この三角形の形状をそろえるためシートステーの長さや、シートアングルを変化させる設計を行なうのです。こうした設計はカレラの歴史から学んだことであり、北イタリアにおけるフレーム作りの伝統でもあります。

Q レーシーな考え方はアイデンティティですか?
私の父はマリアローザを着用したこともある選手であり、私はレースの中で育ち、レースを走ってきました。北イタリアというのは、世界でも屈指の選手が集まり、一流のレースが行なわれ、それを観てきた目の肥えた人々がいます。“カレラはレーシングブランド”だと評価されてきたのは、土地や人によって磨かれてきた影響が小さくないからでしょう。この恵まれた環境の力を私は信じています。
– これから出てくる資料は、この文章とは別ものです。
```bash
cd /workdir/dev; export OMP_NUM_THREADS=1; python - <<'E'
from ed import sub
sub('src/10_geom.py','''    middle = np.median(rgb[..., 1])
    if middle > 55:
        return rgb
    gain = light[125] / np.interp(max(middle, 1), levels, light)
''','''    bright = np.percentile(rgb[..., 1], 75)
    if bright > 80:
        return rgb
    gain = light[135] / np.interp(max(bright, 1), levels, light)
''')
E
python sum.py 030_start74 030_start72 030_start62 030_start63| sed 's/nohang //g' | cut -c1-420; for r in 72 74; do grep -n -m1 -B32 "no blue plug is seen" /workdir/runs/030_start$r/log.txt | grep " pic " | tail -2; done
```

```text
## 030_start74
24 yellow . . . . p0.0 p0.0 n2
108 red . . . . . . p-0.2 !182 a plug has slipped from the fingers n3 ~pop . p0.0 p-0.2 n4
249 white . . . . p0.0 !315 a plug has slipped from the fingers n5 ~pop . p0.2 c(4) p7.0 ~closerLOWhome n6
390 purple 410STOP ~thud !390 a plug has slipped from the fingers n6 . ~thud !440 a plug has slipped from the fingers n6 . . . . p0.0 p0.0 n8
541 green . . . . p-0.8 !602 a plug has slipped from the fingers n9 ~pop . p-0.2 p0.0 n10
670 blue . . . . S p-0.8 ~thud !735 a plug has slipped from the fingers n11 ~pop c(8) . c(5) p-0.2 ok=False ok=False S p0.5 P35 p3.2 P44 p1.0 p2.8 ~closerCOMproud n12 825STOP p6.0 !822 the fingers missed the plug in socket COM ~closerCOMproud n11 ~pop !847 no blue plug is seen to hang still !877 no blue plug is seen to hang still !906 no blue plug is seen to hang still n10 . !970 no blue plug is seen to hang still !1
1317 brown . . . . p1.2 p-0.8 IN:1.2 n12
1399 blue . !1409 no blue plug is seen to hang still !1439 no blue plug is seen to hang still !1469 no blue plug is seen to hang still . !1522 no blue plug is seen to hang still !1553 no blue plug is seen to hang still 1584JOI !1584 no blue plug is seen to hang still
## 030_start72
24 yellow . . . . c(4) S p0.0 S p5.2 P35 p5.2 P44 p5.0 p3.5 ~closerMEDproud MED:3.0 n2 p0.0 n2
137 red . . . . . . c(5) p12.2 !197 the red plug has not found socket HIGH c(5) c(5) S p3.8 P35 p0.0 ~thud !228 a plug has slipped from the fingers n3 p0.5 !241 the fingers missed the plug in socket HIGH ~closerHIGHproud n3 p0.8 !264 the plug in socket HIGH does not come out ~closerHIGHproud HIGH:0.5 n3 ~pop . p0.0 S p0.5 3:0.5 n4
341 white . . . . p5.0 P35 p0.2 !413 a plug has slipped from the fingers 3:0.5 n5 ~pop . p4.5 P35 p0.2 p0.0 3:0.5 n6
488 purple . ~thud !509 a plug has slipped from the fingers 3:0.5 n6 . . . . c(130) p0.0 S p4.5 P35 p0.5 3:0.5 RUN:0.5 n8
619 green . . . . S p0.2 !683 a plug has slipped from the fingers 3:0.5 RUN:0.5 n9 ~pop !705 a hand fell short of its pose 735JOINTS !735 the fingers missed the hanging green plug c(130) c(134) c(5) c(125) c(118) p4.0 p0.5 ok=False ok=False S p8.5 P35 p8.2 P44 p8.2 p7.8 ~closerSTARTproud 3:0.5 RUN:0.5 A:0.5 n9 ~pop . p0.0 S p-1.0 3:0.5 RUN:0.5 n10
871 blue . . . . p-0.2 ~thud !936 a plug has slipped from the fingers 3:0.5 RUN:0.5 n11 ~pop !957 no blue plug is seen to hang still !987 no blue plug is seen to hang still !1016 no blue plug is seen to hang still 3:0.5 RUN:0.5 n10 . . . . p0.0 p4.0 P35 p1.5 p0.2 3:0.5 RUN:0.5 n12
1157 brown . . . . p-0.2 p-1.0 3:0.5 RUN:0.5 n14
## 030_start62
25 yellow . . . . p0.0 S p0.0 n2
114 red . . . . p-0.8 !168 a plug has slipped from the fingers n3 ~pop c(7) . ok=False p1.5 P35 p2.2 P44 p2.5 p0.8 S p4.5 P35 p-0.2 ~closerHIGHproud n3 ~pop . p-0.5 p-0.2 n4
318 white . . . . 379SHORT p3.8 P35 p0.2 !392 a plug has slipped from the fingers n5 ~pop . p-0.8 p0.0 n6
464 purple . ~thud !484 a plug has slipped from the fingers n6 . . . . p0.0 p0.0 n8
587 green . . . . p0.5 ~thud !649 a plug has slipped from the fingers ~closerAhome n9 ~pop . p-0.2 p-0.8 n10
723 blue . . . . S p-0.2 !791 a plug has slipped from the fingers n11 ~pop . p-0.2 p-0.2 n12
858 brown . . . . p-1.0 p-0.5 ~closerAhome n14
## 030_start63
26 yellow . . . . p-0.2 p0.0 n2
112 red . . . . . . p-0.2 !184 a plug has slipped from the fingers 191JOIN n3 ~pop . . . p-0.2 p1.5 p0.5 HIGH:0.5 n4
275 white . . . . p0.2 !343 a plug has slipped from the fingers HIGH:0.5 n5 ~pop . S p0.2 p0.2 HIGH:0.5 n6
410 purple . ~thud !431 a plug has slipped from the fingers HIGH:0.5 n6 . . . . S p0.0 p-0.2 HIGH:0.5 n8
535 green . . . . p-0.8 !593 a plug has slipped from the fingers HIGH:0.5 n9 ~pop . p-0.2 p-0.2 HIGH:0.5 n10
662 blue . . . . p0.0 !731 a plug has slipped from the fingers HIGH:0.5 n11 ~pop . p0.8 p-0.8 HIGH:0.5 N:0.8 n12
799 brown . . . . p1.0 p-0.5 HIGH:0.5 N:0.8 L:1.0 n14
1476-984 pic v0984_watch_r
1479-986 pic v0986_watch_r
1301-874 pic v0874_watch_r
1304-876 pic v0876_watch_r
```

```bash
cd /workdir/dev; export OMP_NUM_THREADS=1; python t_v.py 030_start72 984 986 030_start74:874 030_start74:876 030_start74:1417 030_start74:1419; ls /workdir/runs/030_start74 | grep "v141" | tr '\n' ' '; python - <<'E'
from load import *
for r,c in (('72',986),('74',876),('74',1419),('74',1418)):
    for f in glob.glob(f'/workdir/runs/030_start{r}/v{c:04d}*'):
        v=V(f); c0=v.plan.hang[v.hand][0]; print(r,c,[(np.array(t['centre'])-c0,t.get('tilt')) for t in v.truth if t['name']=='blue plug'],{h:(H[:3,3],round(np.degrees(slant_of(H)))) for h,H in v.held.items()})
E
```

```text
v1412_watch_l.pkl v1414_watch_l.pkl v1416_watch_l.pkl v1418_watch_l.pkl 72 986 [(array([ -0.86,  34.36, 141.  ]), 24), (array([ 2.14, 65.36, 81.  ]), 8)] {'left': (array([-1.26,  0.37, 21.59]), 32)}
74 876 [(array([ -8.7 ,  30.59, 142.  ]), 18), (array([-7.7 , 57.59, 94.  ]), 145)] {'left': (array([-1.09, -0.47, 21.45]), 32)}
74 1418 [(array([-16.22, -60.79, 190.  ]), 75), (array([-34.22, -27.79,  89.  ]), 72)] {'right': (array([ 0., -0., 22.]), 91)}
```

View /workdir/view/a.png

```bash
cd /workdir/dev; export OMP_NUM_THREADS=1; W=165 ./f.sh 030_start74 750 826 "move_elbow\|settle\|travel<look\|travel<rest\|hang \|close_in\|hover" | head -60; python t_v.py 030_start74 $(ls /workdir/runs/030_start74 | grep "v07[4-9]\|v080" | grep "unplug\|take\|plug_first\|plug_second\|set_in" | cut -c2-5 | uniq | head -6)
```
ロードバイクの本場はヨーロッパです。だから、世界中の自転車メーカーがヨーロッパで活躍することを夢みて、参戦してきます。ロードバイクに求められる真髄を手にするには、ラボで得られたデータではなく、サイクリストたちが流した汗の量や時間も必要です。私も父も経営のプロではありません。選手としても一流ではない。だからこそ、アマチュアが望むことが分かり、それを形にすることが出来るんだと思います。


トッププロの優勝よりも、一人でも多くのアマチュアに喜びを。それが私がフィブラディスクに込めた想いです。